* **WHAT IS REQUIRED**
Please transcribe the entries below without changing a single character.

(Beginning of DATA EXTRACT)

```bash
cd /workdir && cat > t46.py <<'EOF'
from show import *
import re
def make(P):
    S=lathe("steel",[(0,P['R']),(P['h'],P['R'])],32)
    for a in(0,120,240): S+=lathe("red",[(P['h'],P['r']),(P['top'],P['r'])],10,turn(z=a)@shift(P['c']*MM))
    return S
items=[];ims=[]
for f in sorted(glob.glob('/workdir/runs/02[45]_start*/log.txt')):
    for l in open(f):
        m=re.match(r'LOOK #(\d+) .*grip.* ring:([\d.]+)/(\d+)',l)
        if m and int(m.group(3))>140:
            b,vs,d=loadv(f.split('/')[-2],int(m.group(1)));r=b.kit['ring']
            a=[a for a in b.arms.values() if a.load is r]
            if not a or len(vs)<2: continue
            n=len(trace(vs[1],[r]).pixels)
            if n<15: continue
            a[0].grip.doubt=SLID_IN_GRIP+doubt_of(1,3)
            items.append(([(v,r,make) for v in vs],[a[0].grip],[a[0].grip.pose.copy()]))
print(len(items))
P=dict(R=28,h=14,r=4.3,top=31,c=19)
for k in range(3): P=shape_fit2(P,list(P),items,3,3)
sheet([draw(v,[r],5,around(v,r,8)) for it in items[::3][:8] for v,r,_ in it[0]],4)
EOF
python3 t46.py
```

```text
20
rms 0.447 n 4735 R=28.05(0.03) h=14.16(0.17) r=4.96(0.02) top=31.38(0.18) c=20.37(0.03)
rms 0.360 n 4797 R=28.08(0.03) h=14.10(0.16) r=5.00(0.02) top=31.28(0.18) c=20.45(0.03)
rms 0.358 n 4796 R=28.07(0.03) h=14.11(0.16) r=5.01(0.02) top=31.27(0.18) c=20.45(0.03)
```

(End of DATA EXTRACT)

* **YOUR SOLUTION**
```bash
cd /workdir && cat > t46.py <<'EOF'
from show import *
import re
def make(P):
    S=lathe("steel",[(0,P['R']),(P['h'],P['R'])],32)
    for a in(0,120,240): S+=lathe("red",[(P['h'],P['r']),(P['top'],P['r'])],10,turn(z=a)@shift(P['c']*MM))
    return S
items=[];ims=[]
for f in sorted(glob.glob('/workdir/runs/02[45]_start*/log.txt')):
    for l in open(f):
        m=re.match(r'LOOK #(\d+) .*grip.* ring:([\d.]+)/(\d+)',l)
        if m and int(m.group(3))>140:
            b,vs,d=loadv(f.split('/')[-2],int(m.group(1)));r=b.kit['ring']
            a=[a for a in b.arms.values() if a.load is r]
            if not a or len(vs)<2: continue
            n=len(trace(vs[1],[r]).pixels)
            if n<15: continue
            a[0].grip.doubt=SLID_IN_GRIP+doubt_of(1,3)
            items.append(([(v,r,make) for v in vs],[a[0].grip],[a[0].grip.pose.copy()]))
print(len(items))
P=dict(R=28,h=14,r=4.3,top=31,c=19)
for k in range(3): P=shape_fit2(P,list(P),items,3,3)
sheet([draw(v,[r],5,around(v,r,8)) for it in items[::3][:8] for v,r,_ in it[0]],4)
EOF
python3 t46.py
```

```text
20
rms 0.447 n 4735 R=28.05(0.03) h=14.16(0.17) r=4.96(0.02) top=31.38(0.18) c=20.37(0.03)
rms 0.360 n 4797 R=28.08(0.03) h=14.10(0.16) r=5.00(0.02) top=31.28(0.18) c=20.45(0.03)
rms 0.358 n 4796 R=28.07(0.03) h=14.11(0.16) r=5.01(0.02) top=31.27(0.18) c=20.45(0.03)
```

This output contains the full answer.